Alas, I blew my wad on the trip and I really need new tires, so most of these end-of-year items won’t be coming home with me. The upcoming Silver Filigree will probably be off the table, too, whoever it may be.
I’ll make an exception for the Mare of course, and possibly for the Nonhorse piece, especially if it’s one of the molds I think/hope it will be, like a Zebra, Elk, Deer Family Set or Saint Bernard. Though both the Mare and the Nonhorse are unlikely anyway, since I haven’t been getting drawn for those kinds of things lately.
(I’ll cuss if it’s the Saint Bernard – that’s one collection I had some hopes of keeping complete.)
Most of my purchases for the rest of the year will be of this type, all inexpensive recent Salvation Army finds:
And box lots, too. Here’s one of those pieces from that lot I was so excited about last week:
On yet another Western Prancing Horse, that both baffles and amuses me.
It is funny that the two Transitional saddles I now own – and a third that I almost purchased, locally – were all found on the Western Prancing Horse. Funny because this is a saddle that was designed for the Western Horse, and that’s where most of the rest of the hobby finds theirs, when they do.
While it’s possible that some Western Prancers were released with Transitional saddles, because that’s just the weird kind of stuff that happened back in the Chicago days, I’m going to chalk up my personal experience to a sampling error.
In this case, it was in a lot that came with some spare pieces, so I’m going to assume this is a case of parts getting switched around and/or lost.

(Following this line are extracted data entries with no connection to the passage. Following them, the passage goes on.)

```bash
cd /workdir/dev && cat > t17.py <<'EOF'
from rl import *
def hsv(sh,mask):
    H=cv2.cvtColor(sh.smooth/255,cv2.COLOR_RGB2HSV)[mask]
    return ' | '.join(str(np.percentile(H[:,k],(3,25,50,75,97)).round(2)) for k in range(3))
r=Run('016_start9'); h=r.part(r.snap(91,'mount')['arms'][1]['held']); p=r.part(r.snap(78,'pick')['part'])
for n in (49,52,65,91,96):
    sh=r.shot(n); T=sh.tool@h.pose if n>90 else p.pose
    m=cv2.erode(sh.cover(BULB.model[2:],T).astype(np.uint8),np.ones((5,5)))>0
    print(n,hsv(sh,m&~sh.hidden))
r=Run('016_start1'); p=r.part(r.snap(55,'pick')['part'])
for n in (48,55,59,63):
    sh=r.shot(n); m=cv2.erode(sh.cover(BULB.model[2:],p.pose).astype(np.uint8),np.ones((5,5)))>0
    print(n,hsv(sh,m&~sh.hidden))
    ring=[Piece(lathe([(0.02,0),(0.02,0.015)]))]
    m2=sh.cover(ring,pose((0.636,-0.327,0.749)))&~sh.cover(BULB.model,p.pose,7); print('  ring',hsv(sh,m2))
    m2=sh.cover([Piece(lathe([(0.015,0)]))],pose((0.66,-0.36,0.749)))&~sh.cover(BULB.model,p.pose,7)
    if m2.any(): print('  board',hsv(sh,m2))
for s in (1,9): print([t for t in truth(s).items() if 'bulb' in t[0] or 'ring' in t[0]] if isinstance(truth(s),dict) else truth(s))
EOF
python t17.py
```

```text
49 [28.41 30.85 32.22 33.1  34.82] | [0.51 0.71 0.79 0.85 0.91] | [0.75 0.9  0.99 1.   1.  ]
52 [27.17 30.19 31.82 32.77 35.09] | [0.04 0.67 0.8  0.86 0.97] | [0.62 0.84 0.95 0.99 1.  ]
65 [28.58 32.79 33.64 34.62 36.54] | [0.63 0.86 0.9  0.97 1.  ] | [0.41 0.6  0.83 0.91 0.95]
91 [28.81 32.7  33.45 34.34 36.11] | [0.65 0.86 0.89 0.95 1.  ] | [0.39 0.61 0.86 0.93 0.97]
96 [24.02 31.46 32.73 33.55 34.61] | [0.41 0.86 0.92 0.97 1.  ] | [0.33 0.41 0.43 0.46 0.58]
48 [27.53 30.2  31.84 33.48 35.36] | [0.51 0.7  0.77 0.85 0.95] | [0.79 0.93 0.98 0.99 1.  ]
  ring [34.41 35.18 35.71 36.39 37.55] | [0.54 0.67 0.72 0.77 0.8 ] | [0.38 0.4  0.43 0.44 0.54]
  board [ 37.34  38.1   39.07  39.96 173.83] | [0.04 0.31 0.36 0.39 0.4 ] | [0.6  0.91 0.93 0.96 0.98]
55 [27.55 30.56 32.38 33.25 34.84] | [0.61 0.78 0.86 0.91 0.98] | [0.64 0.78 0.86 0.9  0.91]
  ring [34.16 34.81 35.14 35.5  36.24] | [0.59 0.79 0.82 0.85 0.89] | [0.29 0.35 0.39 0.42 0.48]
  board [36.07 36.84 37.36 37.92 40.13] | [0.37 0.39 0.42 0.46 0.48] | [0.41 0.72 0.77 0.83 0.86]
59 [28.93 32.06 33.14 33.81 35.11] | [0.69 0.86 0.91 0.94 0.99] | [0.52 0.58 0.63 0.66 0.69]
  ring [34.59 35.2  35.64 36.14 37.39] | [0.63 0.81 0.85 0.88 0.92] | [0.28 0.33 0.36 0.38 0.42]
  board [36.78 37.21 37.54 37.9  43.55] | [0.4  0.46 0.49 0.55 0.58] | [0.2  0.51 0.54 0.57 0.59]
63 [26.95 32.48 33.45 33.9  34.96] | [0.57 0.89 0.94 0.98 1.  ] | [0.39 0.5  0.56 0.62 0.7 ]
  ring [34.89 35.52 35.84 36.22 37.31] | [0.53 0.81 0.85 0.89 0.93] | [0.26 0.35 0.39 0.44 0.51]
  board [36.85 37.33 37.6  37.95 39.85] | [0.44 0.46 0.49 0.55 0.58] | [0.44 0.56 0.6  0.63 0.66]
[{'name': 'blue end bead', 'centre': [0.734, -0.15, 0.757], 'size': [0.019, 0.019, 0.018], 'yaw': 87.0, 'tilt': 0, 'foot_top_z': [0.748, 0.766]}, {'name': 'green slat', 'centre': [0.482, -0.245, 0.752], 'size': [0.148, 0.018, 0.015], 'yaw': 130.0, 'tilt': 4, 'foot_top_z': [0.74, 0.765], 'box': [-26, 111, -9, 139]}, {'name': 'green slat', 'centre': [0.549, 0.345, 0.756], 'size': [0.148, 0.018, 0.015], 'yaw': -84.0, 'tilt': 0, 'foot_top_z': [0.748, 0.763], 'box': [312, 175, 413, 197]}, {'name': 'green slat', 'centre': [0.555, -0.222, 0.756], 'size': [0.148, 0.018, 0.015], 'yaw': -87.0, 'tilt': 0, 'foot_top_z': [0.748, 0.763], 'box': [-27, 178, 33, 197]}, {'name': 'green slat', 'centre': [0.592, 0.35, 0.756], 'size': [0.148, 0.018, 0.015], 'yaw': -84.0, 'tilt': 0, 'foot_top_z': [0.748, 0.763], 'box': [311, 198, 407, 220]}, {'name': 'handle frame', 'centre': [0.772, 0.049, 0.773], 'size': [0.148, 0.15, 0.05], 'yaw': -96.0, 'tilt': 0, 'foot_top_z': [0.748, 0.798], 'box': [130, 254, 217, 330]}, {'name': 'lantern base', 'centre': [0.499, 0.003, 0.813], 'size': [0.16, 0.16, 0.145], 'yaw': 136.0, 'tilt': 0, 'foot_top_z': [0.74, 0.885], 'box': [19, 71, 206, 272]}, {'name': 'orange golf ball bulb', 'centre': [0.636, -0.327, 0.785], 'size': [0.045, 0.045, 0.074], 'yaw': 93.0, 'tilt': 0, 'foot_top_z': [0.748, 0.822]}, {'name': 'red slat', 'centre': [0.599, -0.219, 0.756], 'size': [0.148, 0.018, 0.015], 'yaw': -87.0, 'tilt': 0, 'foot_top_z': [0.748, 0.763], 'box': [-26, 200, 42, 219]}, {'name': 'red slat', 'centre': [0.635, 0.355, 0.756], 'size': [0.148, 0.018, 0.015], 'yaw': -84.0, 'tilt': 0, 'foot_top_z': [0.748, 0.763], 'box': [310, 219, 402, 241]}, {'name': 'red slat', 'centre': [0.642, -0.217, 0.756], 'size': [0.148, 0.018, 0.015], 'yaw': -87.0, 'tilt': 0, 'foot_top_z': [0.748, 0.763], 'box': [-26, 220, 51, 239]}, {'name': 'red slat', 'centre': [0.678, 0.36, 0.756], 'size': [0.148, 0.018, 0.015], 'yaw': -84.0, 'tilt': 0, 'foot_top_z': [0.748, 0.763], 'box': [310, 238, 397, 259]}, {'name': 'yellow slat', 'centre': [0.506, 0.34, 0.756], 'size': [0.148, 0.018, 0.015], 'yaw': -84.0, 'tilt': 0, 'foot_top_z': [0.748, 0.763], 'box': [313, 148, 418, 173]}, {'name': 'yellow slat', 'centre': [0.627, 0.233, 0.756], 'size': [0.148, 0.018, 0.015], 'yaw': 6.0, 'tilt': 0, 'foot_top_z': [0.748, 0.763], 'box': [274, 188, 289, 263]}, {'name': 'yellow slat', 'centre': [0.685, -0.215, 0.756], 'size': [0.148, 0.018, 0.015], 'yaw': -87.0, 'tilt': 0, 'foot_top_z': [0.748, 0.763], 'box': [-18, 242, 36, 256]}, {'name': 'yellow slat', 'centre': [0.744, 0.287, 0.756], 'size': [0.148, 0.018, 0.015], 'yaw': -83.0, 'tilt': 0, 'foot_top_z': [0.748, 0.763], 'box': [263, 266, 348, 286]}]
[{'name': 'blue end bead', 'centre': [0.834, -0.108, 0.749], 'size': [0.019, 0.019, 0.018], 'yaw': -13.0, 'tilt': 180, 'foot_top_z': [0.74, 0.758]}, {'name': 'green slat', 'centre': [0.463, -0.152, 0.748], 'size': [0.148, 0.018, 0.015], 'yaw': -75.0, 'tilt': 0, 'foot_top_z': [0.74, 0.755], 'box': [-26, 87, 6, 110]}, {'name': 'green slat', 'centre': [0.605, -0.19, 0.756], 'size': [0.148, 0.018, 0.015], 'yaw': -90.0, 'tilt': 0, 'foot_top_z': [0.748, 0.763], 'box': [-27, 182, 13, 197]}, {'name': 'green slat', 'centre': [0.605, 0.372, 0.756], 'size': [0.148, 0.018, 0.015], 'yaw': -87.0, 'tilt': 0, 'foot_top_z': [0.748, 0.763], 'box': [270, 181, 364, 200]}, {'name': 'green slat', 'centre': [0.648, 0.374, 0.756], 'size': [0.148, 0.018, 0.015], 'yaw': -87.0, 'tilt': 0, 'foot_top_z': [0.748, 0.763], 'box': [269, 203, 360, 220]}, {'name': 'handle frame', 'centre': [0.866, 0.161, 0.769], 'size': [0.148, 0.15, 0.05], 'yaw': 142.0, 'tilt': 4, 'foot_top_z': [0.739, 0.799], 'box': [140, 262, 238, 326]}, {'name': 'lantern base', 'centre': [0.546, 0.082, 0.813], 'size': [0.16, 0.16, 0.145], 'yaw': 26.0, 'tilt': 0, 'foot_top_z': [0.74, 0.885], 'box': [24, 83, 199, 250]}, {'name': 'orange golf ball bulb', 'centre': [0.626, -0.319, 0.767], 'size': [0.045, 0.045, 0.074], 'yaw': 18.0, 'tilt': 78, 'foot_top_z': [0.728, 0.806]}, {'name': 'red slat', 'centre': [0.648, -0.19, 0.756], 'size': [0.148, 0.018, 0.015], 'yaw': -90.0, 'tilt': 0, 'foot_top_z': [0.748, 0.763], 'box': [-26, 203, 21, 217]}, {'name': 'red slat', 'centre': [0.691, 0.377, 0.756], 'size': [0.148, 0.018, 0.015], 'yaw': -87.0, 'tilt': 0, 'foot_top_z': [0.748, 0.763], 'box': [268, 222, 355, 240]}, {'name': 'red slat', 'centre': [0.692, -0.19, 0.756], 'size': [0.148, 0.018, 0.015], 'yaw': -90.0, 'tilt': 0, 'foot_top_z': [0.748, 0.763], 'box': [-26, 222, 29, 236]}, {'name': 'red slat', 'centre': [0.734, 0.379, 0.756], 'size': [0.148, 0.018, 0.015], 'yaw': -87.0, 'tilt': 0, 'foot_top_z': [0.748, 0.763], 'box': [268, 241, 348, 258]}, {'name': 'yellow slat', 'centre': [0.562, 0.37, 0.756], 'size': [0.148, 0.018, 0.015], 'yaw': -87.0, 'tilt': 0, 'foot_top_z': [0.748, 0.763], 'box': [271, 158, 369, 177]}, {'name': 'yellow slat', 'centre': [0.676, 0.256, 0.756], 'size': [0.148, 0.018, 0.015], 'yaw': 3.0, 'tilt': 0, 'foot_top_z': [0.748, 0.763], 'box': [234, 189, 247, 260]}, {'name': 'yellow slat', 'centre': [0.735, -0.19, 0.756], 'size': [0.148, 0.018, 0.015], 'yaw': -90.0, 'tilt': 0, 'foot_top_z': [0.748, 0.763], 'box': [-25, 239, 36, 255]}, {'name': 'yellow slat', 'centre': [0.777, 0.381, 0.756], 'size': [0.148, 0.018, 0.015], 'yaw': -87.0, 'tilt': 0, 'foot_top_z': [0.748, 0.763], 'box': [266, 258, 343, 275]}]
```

I can also partly attribute it to the fact that I’m one of those handful of collectors who actively collects Western Prancing Horses. Even though my collection is technically “complete”, I always give them an extra look when I’m cruising the Internet. Sometimes, I am rewarded.
Mostly with oddball Black Leopard Appaloosa variations … and now, apparently, rare saddles.
2 comments:
For those of us on the periphery of the hobby: please tell me that test color mare is an augur of some kind of production run available to regular buyers, and not just a OOAK piece or a premiere club exclusive. To me she looks like a vintage attempt to replicate the Beswick appy using enamel paints, and for some inexplicable reason I am thoroughly in love.
She does, doesn't she?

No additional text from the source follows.